Saturday, December 19, 2009

Death Plane

Today I traveled for an hour and a half on bus 92 with my friend Julian d´Angiolillo out beyond Capital Federal (as the city proper is called) to a dusty highway. (You can see it all, including the plane here). We walked along the side of the road, past a small airport, a golf club, a Peron-era public pool complex (now private), stands selling charcoal for the parilla and traditional grass huts to sit in while the flesh cooks, shanty towns, and a playground in honor of the Malvinas war. (The ubiquitous memorials to a war that Argentina lost rivals only place I know of -- the American South). We finally came to the junkyard we were looking for. There amidst old buses, watertanks, refrigerators, industrial weighing equipment, heavy metal gears, and a random assortment of industrial detritus was the recently-discovered, last-remaining plane used during the dictatorship to take drugged, kidnapped desaparecidos to their death in the Rio de la Plata.

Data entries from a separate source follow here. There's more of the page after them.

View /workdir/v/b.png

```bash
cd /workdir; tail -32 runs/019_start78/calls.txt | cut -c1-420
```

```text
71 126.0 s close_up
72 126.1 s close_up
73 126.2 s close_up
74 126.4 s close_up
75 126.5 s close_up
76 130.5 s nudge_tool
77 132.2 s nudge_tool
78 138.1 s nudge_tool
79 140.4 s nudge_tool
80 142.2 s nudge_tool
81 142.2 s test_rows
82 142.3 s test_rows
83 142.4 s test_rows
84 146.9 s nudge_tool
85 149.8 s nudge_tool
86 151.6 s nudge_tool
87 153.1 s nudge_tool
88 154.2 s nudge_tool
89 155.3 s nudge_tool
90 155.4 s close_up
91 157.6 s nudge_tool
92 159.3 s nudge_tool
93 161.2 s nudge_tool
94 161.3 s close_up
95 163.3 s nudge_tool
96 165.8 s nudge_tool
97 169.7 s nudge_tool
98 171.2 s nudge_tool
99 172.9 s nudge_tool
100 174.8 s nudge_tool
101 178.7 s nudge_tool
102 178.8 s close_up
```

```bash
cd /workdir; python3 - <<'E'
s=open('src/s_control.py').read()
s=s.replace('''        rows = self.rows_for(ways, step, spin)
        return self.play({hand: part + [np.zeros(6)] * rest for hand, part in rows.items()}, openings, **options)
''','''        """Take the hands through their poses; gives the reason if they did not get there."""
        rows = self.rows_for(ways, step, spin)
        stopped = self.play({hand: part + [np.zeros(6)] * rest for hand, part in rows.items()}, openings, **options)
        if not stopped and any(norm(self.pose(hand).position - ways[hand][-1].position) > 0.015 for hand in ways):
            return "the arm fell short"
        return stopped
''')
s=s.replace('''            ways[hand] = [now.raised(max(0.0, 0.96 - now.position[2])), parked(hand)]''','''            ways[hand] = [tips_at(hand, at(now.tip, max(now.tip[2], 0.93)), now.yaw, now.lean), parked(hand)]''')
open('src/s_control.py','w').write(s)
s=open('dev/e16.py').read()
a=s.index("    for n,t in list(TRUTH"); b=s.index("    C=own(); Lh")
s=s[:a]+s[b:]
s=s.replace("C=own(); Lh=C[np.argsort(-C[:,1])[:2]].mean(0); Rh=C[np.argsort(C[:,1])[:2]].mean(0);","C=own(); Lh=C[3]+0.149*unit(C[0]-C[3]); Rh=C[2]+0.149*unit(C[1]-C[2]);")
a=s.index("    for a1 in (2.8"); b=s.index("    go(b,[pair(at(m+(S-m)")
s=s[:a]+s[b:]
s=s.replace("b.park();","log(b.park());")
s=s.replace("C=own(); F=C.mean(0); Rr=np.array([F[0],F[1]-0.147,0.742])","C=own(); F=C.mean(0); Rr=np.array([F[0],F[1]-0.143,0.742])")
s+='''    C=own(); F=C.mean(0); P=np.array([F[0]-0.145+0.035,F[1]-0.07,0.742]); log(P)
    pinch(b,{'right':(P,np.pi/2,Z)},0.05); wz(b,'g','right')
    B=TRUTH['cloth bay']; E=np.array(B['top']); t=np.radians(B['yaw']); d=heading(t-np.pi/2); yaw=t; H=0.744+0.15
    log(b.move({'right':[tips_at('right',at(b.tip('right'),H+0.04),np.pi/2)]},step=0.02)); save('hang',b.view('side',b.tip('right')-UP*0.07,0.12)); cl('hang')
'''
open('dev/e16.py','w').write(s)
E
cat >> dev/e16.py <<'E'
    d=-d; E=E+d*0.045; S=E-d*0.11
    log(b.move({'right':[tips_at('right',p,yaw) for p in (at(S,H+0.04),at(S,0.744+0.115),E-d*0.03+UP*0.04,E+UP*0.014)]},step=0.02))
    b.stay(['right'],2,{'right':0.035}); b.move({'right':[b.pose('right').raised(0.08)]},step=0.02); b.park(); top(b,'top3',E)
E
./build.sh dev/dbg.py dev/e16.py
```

We learned from the owner, who shrugged a yes at our request to roam the property and take photographs, that the Madres de Plaza de Mayo had been there last week, just to verify what they had read about in the Pagina 12 newspaper. We circled and circled, taking photographs and quietly -- it seemed the right tone -- discussing what should become of this plane. It has sat in this spot for fifteen years already.